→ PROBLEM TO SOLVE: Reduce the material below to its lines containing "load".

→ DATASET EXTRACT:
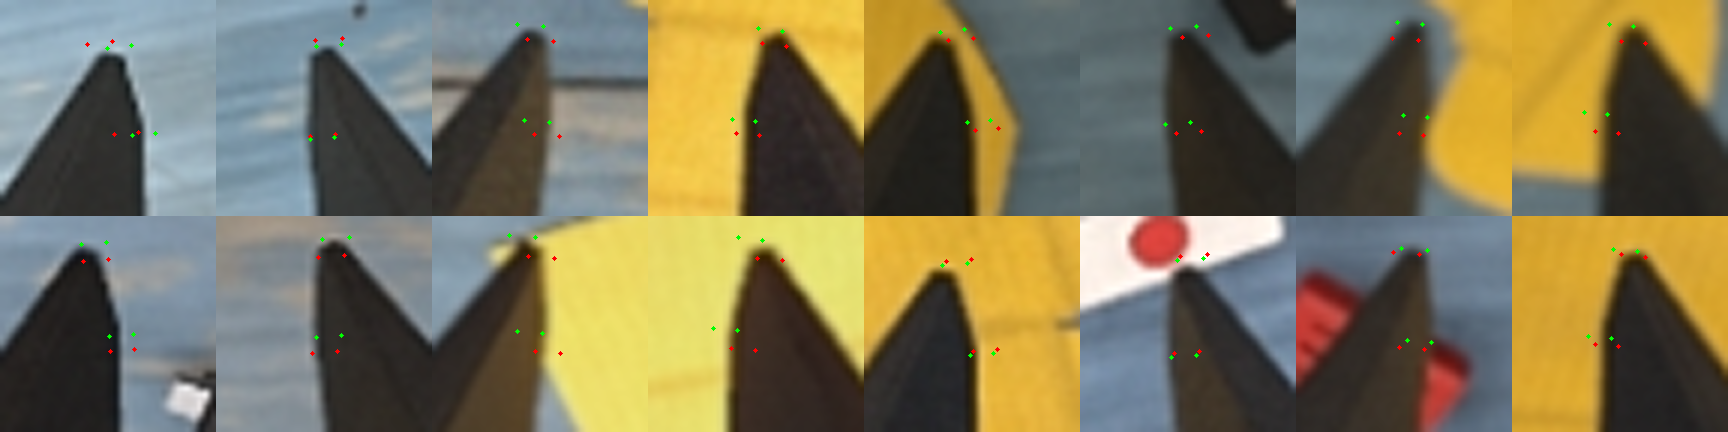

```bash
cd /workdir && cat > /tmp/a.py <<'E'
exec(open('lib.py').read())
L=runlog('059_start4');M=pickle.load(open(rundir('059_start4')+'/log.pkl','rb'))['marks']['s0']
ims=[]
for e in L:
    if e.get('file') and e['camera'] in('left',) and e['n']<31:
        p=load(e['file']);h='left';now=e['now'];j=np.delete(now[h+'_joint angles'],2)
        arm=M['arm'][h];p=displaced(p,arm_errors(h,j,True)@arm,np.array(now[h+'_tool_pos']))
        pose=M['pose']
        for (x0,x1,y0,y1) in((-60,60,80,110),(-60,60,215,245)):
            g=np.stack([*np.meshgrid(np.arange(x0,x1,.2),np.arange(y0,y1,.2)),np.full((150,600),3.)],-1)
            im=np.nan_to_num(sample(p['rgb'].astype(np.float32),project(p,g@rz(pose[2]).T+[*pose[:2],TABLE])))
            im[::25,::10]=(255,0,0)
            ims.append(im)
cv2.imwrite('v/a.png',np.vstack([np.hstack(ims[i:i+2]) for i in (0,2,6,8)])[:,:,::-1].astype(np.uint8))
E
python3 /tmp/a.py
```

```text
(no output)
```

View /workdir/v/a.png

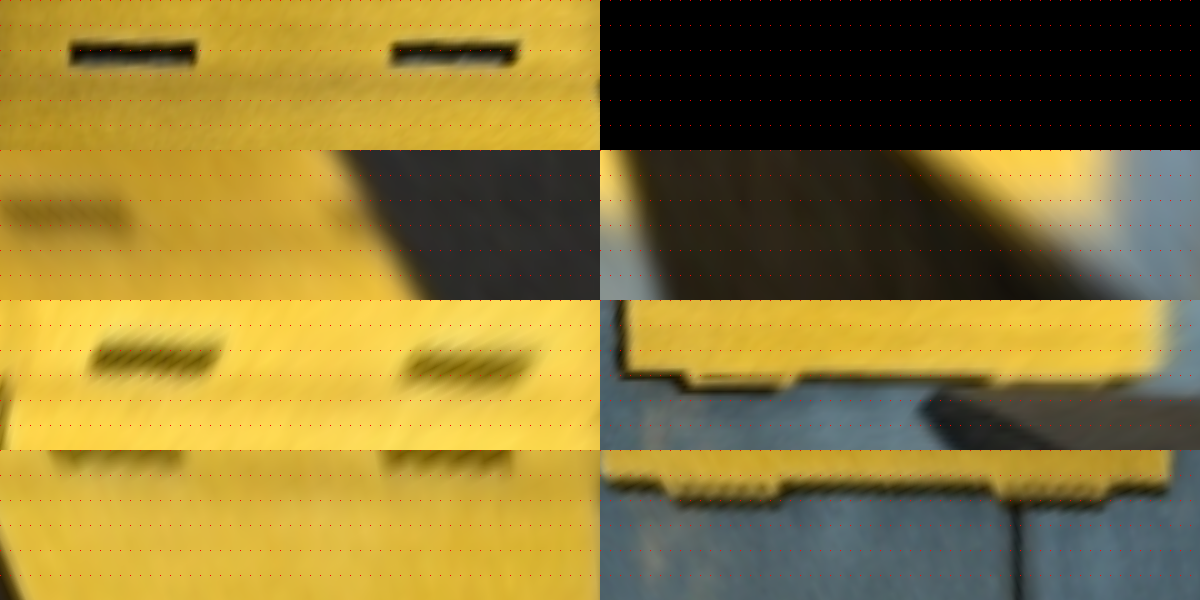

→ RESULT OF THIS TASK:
L=runlog('059_start4');M=pickle.load(open(rundir('059_start4')+'/log.pkl','rb'))['marks']['s0']
        p=load(e['file']);h='left';now=e['now'];j=np.delete(now[h+'_joint angles'],2)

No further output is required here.